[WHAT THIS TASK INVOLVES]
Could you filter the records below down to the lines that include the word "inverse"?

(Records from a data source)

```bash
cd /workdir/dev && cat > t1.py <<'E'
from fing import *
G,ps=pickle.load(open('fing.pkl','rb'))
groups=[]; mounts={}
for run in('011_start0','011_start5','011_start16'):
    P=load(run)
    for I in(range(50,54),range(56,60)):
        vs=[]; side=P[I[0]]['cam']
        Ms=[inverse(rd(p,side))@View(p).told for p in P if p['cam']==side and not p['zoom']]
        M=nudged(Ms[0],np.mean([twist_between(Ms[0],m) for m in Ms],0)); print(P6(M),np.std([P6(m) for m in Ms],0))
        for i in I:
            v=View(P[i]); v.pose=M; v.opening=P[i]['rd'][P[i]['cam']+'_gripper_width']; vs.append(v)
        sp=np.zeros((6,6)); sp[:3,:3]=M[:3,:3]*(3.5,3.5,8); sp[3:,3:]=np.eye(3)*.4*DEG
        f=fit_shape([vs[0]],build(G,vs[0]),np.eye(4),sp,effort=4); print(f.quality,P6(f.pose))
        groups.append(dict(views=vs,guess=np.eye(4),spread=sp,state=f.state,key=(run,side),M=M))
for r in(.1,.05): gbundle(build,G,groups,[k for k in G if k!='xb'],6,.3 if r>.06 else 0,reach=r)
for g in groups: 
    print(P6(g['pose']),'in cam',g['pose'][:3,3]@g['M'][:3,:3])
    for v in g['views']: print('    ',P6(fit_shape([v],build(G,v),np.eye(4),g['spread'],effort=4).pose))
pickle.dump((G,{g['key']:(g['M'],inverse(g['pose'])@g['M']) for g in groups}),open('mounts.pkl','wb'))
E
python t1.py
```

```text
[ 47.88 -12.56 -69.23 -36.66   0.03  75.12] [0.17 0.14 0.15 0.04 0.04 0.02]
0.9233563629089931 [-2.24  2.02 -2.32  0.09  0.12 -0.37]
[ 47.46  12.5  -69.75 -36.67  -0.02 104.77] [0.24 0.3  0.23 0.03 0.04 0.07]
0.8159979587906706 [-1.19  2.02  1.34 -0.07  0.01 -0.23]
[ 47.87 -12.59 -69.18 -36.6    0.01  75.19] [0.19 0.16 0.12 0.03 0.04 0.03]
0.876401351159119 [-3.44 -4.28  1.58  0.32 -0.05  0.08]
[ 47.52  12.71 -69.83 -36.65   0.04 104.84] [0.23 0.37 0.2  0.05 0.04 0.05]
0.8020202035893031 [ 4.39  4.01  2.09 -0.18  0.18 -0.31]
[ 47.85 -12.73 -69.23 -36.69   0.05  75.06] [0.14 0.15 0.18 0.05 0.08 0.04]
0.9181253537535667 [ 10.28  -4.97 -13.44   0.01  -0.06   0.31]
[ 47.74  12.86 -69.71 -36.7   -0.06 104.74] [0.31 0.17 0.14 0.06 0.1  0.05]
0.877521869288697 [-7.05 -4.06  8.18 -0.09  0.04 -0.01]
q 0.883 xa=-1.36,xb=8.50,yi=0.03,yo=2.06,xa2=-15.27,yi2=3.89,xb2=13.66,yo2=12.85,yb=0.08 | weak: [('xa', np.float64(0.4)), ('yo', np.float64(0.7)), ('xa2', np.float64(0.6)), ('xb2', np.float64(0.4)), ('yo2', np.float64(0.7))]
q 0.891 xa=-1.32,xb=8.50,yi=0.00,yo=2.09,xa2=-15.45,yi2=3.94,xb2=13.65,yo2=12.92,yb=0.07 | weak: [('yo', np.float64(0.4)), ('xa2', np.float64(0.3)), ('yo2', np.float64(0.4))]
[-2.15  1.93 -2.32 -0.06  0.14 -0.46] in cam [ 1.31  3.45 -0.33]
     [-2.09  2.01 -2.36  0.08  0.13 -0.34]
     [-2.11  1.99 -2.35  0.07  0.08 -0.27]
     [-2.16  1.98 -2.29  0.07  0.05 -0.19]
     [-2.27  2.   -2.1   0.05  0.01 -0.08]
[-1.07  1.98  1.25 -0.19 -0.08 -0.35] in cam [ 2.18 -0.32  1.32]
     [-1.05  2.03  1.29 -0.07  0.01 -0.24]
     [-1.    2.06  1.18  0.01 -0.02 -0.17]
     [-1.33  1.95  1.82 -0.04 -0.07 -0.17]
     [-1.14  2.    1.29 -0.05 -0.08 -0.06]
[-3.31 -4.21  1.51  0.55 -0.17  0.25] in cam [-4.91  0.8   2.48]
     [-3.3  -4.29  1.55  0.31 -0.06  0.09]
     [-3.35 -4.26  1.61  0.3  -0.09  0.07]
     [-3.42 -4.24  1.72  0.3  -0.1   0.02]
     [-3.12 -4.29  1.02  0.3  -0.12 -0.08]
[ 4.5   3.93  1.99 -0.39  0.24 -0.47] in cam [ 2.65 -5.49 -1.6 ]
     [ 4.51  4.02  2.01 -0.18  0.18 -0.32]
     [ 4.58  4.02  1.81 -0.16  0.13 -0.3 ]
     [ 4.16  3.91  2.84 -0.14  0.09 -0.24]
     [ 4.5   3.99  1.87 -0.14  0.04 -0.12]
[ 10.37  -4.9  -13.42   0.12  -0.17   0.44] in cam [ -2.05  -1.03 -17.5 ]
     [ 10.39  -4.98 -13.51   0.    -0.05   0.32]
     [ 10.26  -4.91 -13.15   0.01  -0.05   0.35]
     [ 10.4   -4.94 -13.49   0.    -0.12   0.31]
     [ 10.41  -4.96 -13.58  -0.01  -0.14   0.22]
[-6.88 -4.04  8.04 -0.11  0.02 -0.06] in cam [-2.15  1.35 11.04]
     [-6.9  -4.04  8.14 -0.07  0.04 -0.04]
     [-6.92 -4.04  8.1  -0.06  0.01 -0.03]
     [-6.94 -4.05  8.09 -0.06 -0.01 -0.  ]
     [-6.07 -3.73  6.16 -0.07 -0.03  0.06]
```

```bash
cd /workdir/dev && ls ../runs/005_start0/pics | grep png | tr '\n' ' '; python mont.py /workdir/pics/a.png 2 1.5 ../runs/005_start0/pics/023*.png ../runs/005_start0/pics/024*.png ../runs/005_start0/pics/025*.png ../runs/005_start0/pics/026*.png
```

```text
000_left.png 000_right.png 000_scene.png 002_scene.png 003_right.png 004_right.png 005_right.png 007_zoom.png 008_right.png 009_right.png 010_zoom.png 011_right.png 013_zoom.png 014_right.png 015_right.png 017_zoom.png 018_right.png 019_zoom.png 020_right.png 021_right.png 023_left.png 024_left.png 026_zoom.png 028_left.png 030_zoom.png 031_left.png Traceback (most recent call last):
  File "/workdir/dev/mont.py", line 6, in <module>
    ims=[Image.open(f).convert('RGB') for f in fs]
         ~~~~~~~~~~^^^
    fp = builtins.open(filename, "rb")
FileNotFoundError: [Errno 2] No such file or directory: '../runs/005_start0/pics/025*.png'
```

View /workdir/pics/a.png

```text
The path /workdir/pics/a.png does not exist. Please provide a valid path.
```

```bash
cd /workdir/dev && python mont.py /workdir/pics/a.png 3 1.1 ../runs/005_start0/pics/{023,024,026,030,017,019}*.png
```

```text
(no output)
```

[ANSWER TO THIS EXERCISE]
        Ms=[inverse(rd(p,side))@View(p).told for p in P if p['cam']==side and not p['zoom']]
pickle.dump((G,{g['key']:(g['M'],inverse(g['pose'])@g['M']) for g in groups}),open('mounts.pkl','wb'))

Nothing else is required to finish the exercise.